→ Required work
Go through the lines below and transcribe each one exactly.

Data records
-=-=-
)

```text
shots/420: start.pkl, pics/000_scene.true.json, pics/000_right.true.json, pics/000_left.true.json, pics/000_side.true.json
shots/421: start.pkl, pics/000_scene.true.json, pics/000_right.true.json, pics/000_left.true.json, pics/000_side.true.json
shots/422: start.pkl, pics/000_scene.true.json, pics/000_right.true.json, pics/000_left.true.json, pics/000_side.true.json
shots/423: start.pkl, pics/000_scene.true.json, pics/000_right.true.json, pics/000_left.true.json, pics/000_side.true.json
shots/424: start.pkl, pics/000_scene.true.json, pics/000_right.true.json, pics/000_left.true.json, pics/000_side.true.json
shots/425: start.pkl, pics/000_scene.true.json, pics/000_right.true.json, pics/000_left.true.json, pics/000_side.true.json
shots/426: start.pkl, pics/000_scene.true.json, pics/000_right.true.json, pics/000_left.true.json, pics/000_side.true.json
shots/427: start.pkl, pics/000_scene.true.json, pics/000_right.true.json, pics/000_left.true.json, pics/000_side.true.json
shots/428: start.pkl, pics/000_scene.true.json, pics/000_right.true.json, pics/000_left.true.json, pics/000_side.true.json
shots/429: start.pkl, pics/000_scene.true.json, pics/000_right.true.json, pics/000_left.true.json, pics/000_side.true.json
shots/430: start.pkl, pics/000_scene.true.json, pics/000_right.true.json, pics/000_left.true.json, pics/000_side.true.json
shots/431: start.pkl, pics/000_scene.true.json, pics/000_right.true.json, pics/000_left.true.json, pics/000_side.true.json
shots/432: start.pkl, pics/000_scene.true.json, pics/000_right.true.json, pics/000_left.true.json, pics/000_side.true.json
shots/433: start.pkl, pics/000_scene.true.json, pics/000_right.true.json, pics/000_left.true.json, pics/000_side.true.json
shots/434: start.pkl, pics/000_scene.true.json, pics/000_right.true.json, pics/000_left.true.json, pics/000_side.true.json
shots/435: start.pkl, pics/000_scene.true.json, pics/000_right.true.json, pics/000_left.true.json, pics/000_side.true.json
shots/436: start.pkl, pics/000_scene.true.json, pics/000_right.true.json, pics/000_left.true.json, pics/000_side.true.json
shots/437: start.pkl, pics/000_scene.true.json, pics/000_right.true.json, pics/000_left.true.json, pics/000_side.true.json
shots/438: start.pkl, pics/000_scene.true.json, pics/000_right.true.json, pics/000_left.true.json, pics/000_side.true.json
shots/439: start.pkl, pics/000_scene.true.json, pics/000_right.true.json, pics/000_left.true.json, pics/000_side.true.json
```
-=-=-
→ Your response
)

```text
shots/420: start.pkl, pics/000_scene.true.json, pics/000_right.true.json, pics/000_left.true.json, pics/000_side.true.json
shots/421: start.pkl, pics/000_scene.true.json, pics/000_right.true.json, pics/000_left.true.json, pics/000_side.true.json
shots/422: start.pkl, pics/000_scene.true.json, pics/000_right.true.json, pics/000_left.true.json, pics/000_side.true.json
shots/423: start.pkl, pics/000_scene.true.json, pics/000_right.true.json, pics/000_left.true.json, pics/000_side.true.json
shots/424: start.pkl, pics/000_scene.true.json, pics/000_right.true.json, pics/000_left.true.json, pics/000_side.true.json
shots/425: start.pkl, pics/000_scene.true.json, pics/000_right.true.json, pics/000_left.true.json, pics/000_side.true.json
shots/426: start.pkl, pics/000_scene.true.json, pics/000_right.true.json, pics/000_left.true.json, pics/000_side.true.json
shots/427: start.pkl, pics/000_scene.true.json, pics/000_right.true.json, pics/000_left.true.json, pics/000_side.true.json
shots/428: start.pkl, pics/000_scene.true.json, pics/000_right.true.json, pics/000_left.true.json, pics/000_side.true.json
shots/429: start.pkl, pics/000_scene.true.json, pics/000_right.true.json, pics/000_left.true.json, pics/000_side.true.json
shots/430: start.pkl, pics/000_scene.true.json, pics/000_right.true.json, pics/000_left.true.json, pics/000_side.true.json
shots/431: start.pkl, pics/000_scene.true.json, pics/000_right.true.json, pics/000_left.true.json, pics/000_side.true.json
shots/432: start.pkl, pics/000_scene.true.json, pics/000_right.true.json, pics/000_left.true.json, pics/000_side.true.json
shots/433: start.pkl, pics/000_scene.true.json, pics/000_right.true.json, pics/000_left.true.json, pics/000_side.true.json
shots/434: start.pkl, pics/000_scene.true.json, pics/000_right.true.json, pics/000_left.true.json, pics/000_side.true.json
shots/435: start.pkl, pics/000_scene.true.json, pics/000_right.true.json, pics/000_left.true.json, pics/000_side.true.json
shots/436: start.pkl, pics/000_scene.true.json, pics/000_right.true.json, pics/000_left.true.json, pics/000_side.true.json
shots/437: start.pkl, pics/000_scene.true.json, pics/000_right.true.json, pics/000_left.true.json, pics/000_side.true.json
shots/438: start.pkl, pics/000_scene.true.json, pics/000_right.true.json, pics/000_left.true.json, pics/000_side.true.json
shots/439: start.pkl, pics/000_scene.true.json, pics/000_right.true.json, pics/000_left.true.json, pics/000_side.true.json
```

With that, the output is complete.